Most user-land indexes can be created by defining the names of the attributes which should be indexed. Some index types allow indexing just one attribute (e.g. fulltext index) whereas other index types allow indexing multiple attributes.
Using the system attribute _id
in user-defined indexes is not supported by any index type.
Index Handle
An index handle uniquely identifies an index in the database. It is a string and consists of a collection name and an index identifier separated by /. If the index is declared unique, then access to the indexed attributes should be fast. The performance degrades if the indexed attribute(s) contain(s) only very few distinct values.
Primary Index
A primary index is automatically created for each collections. It indexes the documents’ primary keys, which are stored in the _key
system attribute. The primary index is unique and can be used for queries on both the _key
and _id
attributes.
There is no way to explicitly create or delete primary indexes.
Edge Index
An edge index is automatically created for edge collections. It contains connections between vertex documents and is invoked when the connecting edges of a vertex are queried. There is no way to explicitly create or delete edge indexes. The edge index is non-unique.
Persistent Index
A persistent index is a sorted index that can be used for finding individual documents or ranges of documents.

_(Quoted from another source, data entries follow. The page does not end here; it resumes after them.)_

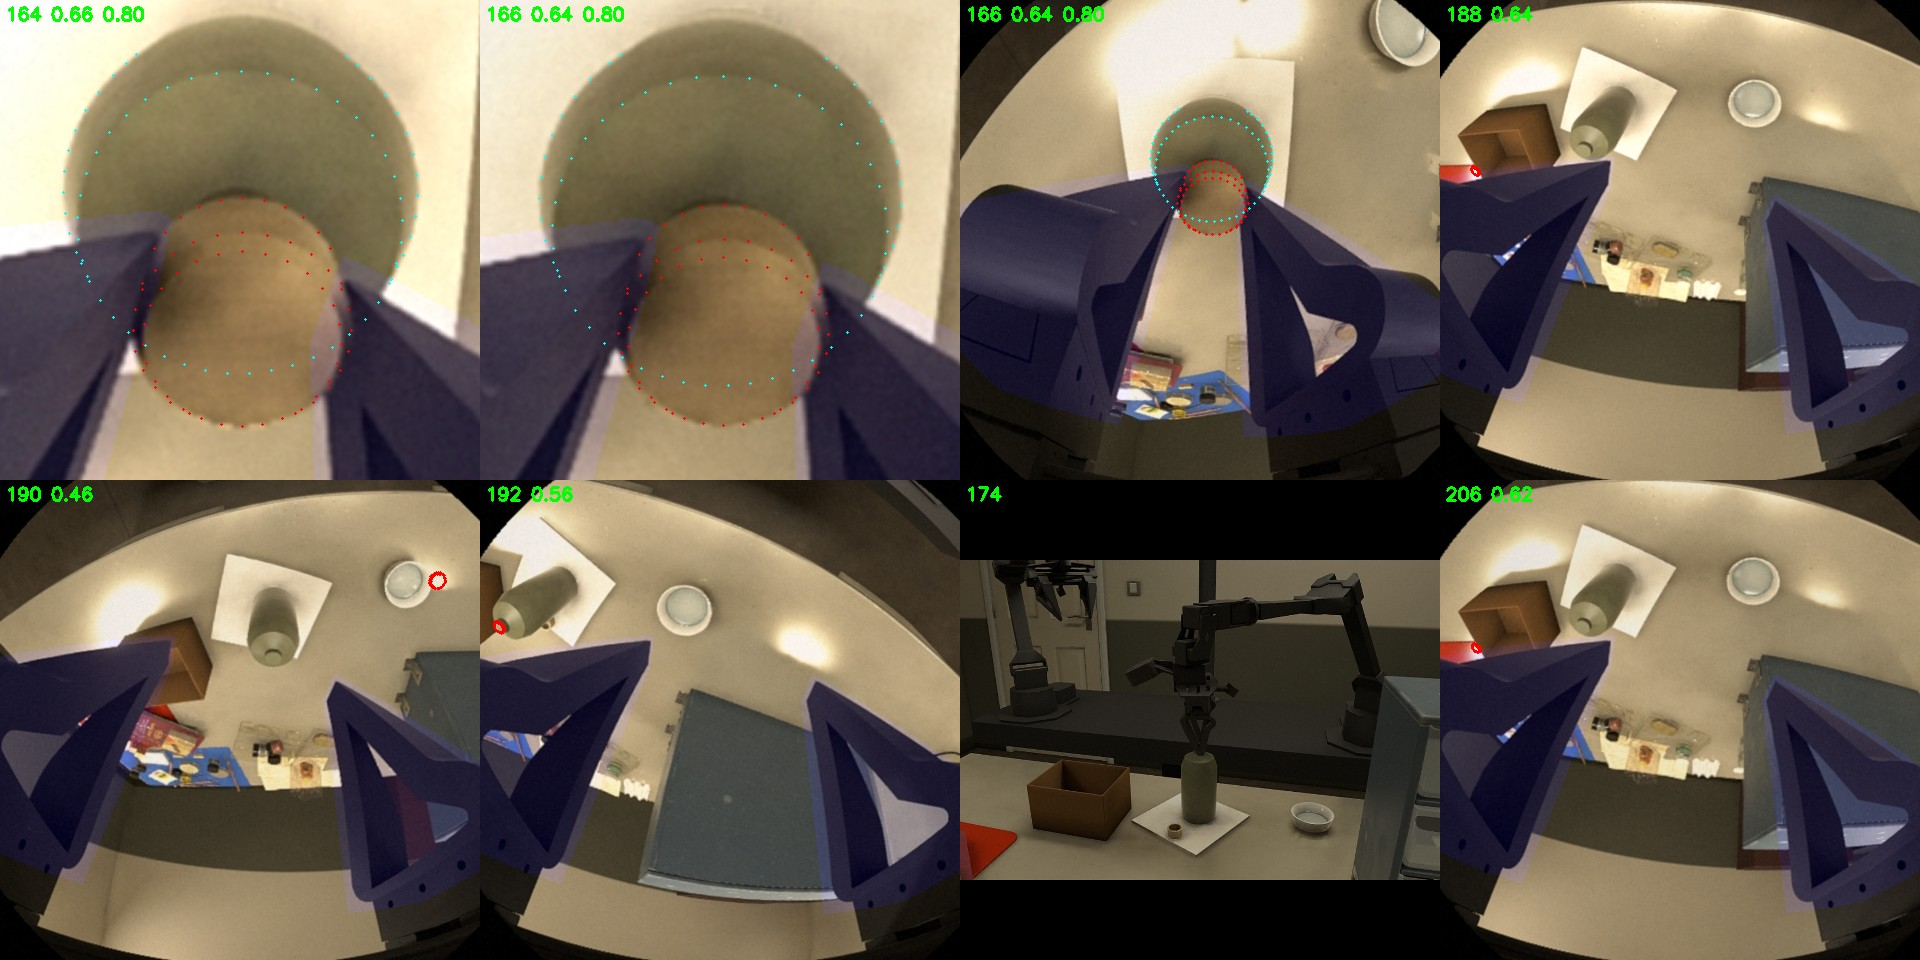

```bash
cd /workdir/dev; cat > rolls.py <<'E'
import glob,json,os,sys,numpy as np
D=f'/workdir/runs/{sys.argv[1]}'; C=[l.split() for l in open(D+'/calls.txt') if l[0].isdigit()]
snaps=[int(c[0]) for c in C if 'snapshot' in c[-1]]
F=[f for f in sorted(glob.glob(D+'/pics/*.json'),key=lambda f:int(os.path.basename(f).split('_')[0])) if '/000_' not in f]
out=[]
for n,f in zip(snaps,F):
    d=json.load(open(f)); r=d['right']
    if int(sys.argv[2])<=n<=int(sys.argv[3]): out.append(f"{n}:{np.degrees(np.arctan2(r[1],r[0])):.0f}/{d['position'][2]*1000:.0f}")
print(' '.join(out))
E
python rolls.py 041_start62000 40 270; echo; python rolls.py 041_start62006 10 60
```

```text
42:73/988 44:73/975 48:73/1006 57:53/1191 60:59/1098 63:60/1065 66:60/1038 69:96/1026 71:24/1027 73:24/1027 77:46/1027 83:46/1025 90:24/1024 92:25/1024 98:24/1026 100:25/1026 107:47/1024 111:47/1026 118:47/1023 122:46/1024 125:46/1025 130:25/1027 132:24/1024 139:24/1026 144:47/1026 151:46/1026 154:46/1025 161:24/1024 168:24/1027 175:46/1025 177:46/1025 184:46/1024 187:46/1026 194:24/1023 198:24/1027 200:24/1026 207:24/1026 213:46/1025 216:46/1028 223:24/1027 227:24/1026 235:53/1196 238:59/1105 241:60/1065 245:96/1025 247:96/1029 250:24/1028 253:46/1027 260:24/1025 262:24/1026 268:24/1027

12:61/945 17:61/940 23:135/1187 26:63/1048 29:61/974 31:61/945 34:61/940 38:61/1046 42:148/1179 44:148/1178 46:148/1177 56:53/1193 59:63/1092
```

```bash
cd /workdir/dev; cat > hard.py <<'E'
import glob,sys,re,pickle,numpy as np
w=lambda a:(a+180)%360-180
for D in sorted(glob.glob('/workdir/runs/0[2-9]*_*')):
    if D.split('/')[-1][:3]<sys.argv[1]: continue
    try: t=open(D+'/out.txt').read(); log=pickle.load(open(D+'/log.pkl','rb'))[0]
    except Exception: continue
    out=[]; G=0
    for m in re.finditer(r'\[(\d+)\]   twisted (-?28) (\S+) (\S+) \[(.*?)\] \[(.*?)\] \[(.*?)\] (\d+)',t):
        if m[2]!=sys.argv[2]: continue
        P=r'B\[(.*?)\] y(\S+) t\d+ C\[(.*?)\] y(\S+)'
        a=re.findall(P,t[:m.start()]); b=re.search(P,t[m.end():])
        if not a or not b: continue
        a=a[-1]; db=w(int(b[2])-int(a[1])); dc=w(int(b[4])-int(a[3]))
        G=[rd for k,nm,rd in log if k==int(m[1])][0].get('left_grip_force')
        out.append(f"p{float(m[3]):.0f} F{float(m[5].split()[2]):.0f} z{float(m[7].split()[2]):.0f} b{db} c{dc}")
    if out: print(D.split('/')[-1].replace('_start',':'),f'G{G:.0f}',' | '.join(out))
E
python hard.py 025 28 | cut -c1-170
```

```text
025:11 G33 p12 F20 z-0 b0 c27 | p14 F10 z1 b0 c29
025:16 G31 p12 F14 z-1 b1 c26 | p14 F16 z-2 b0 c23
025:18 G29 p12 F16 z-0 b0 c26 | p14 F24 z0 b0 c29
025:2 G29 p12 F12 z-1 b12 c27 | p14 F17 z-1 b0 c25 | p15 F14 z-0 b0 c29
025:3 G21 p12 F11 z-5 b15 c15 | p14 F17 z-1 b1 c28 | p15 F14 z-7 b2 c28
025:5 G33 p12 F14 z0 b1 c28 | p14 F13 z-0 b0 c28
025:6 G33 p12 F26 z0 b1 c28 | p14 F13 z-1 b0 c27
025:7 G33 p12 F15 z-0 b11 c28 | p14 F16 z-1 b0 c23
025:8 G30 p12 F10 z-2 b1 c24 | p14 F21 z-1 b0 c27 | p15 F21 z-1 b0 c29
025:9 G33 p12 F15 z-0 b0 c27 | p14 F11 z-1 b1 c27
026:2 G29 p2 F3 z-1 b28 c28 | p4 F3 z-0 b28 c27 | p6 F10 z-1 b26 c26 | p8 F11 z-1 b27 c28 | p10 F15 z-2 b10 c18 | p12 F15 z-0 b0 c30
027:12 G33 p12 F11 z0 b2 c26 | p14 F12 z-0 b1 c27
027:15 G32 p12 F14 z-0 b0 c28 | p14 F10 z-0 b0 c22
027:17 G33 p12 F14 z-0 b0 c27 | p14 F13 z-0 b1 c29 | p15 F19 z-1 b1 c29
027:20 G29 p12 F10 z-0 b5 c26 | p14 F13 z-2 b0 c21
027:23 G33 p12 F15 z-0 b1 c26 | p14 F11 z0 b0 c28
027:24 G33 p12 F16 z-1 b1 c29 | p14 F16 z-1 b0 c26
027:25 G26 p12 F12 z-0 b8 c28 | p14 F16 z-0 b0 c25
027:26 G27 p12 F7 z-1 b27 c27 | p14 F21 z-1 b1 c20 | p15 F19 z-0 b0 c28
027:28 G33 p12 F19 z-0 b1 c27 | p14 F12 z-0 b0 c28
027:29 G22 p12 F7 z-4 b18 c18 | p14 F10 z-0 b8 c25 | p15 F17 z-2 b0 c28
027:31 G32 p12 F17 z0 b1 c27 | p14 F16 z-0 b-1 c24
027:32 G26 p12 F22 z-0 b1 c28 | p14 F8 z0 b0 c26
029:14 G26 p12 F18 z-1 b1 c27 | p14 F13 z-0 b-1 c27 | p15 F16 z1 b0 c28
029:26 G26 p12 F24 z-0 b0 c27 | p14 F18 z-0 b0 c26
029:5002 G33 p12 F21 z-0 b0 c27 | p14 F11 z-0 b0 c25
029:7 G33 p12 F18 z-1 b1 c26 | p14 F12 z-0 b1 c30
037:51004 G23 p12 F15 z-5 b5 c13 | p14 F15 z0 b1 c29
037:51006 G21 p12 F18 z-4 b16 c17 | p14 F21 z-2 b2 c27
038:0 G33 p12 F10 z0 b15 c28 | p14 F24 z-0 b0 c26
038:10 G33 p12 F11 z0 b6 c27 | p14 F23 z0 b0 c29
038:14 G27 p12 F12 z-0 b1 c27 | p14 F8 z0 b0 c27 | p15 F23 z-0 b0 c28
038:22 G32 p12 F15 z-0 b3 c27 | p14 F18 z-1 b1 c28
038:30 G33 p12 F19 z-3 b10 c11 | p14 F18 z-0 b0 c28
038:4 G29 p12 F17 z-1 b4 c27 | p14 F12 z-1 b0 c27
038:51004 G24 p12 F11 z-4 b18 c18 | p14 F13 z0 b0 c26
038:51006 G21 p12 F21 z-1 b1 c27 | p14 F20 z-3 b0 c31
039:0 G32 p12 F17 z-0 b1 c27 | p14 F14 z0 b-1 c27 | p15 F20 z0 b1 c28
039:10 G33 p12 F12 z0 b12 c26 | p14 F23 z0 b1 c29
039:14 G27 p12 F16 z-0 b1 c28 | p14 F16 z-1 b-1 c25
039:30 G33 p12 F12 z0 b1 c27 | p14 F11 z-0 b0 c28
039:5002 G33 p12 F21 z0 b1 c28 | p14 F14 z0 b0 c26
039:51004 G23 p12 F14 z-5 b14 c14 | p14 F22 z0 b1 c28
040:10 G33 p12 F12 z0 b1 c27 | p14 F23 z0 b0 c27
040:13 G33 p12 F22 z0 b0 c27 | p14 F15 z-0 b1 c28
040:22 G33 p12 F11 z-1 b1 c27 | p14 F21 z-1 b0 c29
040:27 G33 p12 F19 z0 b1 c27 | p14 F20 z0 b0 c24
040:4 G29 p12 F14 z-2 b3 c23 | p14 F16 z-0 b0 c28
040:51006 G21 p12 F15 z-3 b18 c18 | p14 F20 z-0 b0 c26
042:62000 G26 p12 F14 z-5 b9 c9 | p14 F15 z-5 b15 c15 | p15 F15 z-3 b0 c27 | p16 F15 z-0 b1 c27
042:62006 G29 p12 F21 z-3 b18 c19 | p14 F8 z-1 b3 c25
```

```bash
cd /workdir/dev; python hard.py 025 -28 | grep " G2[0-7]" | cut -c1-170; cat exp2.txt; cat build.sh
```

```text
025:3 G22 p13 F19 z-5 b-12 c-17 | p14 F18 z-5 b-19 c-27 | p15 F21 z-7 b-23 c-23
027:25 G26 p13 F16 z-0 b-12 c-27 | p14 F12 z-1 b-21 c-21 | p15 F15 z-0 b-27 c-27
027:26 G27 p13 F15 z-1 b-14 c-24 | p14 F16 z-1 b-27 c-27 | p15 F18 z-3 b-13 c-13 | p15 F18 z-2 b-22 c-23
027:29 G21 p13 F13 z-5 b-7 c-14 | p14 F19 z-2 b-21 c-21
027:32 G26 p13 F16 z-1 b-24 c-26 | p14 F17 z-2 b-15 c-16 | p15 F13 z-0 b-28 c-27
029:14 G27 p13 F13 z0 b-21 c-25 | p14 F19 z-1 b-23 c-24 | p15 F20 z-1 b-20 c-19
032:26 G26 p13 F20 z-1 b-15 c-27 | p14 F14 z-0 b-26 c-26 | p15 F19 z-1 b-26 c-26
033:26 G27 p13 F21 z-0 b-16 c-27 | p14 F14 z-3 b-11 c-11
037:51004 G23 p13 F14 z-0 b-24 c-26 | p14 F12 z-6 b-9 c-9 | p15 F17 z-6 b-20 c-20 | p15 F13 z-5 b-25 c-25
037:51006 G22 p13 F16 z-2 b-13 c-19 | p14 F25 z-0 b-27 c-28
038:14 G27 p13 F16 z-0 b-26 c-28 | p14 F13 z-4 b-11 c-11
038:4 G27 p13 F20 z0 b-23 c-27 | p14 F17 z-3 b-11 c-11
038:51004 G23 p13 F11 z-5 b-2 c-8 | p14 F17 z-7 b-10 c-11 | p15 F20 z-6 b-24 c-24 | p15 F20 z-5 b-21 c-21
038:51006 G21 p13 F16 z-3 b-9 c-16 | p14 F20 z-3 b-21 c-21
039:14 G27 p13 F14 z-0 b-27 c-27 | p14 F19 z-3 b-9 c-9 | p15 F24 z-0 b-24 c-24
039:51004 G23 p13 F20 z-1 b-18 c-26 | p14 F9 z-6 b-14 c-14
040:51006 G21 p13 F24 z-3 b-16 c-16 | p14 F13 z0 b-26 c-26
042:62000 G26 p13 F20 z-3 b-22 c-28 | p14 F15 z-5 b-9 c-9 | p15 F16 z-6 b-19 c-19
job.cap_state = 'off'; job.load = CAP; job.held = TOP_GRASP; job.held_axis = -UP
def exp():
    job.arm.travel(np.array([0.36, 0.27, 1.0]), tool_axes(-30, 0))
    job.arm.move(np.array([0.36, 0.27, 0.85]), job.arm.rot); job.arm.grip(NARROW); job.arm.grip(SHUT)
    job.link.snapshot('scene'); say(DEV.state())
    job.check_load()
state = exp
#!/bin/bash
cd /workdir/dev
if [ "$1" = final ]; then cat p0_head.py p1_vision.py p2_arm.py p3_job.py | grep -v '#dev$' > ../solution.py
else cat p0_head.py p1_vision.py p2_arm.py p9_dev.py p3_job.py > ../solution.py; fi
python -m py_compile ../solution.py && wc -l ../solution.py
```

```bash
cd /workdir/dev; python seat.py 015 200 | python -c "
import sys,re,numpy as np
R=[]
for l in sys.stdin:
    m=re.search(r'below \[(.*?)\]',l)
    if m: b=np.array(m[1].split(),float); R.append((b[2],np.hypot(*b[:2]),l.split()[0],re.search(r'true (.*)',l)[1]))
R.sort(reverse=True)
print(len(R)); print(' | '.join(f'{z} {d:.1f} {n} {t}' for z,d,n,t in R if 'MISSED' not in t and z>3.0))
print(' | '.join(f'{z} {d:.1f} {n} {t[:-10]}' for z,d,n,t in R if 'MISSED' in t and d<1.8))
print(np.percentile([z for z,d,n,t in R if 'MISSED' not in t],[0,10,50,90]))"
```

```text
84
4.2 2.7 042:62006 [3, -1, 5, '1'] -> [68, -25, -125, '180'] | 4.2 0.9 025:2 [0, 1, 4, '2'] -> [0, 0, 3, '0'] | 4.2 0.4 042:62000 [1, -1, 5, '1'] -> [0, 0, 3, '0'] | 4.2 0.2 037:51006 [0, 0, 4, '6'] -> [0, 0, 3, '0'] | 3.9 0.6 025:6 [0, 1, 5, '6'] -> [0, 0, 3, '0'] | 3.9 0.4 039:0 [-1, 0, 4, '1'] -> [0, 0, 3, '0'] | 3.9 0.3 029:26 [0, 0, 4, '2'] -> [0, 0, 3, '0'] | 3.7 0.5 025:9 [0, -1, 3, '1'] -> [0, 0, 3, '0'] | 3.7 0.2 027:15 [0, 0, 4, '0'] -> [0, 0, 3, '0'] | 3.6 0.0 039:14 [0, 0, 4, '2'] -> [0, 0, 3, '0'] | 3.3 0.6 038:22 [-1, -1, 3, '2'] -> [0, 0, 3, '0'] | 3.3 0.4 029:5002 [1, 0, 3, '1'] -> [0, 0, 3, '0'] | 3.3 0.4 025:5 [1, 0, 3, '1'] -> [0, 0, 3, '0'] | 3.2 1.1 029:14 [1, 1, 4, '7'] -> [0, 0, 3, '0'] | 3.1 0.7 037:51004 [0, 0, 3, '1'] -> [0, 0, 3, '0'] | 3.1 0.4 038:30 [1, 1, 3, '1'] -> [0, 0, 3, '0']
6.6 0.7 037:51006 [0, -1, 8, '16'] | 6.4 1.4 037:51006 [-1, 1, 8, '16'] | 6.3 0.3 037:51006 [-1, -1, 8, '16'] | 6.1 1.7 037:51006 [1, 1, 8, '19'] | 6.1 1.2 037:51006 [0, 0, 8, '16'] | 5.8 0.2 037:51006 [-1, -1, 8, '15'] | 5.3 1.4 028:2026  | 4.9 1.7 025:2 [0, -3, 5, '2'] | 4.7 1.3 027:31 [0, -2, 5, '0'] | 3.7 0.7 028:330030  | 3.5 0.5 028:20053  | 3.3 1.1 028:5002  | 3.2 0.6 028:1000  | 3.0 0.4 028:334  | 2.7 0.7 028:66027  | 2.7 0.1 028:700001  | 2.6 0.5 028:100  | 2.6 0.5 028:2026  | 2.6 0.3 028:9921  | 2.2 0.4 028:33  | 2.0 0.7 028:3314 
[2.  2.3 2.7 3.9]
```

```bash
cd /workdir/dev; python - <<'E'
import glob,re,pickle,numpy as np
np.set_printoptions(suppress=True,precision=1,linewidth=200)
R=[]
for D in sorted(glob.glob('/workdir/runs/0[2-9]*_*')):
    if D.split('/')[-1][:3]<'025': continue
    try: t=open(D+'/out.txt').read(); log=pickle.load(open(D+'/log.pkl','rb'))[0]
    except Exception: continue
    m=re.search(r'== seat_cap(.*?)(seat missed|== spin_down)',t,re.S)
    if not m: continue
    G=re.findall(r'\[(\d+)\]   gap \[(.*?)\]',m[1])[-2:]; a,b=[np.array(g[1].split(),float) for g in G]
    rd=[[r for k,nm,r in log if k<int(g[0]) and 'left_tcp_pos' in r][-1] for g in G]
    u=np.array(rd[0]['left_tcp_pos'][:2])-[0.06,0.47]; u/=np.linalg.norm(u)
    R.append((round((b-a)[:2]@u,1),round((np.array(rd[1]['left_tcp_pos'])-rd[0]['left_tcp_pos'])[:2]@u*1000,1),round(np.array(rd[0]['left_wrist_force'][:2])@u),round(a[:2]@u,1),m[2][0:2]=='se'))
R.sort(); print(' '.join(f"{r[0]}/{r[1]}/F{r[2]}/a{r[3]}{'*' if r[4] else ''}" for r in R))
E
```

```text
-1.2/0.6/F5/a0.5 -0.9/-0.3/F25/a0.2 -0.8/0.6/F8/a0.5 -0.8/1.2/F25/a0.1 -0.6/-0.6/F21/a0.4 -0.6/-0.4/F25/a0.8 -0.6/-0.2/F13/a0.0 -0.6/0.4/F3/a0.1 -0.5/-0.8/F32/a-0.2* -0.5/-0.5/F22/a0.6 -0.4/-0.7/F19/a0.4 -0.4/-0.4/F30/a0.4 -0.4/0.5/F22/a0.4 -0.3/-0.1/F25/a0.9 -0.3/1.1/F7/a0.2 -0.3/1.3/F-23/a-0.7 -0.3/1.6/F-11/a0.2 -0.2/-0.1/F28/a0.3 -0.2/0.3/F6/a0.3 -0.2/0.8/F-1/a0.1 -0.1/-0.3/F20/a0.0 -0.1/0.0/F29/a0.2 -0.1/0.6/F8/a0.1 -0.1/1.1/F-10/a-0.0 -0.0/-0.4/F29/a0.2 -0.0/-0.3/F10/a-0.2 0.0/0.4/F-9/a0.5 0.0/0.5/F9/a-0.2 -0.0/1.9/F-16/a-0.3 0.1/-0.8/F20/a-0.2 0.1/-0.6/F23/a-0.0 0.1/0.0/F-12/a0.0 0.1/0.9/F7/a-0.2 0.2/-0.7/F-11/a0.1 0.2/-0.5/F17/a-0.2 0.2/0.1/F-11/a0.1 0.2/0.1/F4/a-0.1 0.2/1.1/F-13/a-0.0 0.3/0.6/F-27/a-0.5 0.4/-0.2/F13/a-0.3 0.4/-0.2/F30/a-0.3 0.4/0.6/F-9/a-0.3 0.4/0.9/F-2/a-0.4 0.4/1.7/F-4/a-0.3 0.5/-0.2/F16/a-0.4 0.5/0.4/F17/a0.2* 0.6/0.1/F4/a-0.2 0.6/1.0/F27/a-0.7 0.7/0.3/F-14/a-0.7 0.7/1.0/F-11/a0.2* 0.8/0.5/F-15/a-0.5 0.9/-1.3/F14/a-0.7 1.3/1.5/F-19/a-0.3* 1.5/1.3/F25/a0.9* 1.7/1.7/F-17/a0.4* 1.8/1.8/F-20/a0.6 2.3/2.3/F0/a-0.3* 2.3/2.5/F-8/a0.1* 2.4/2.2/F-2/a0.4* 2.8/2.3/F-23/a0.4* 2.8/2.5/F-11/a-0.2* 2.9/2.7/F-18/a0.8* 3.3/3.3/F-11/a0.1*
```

In contrast to the other indexes, the contents of a persistent index are stored on disk and thus do not need to be rebuilt in memory from the documents when the collection is loaded.
Hash Index
Hash index has been deprecated in 3.9 and will be removed in a future version of ArangoDB.
A hash index is now an alias for a persistent index.
Skiplist Index
Skiplist index has been deprecated in 3.9 and will be removed in a future version of ArangoDB.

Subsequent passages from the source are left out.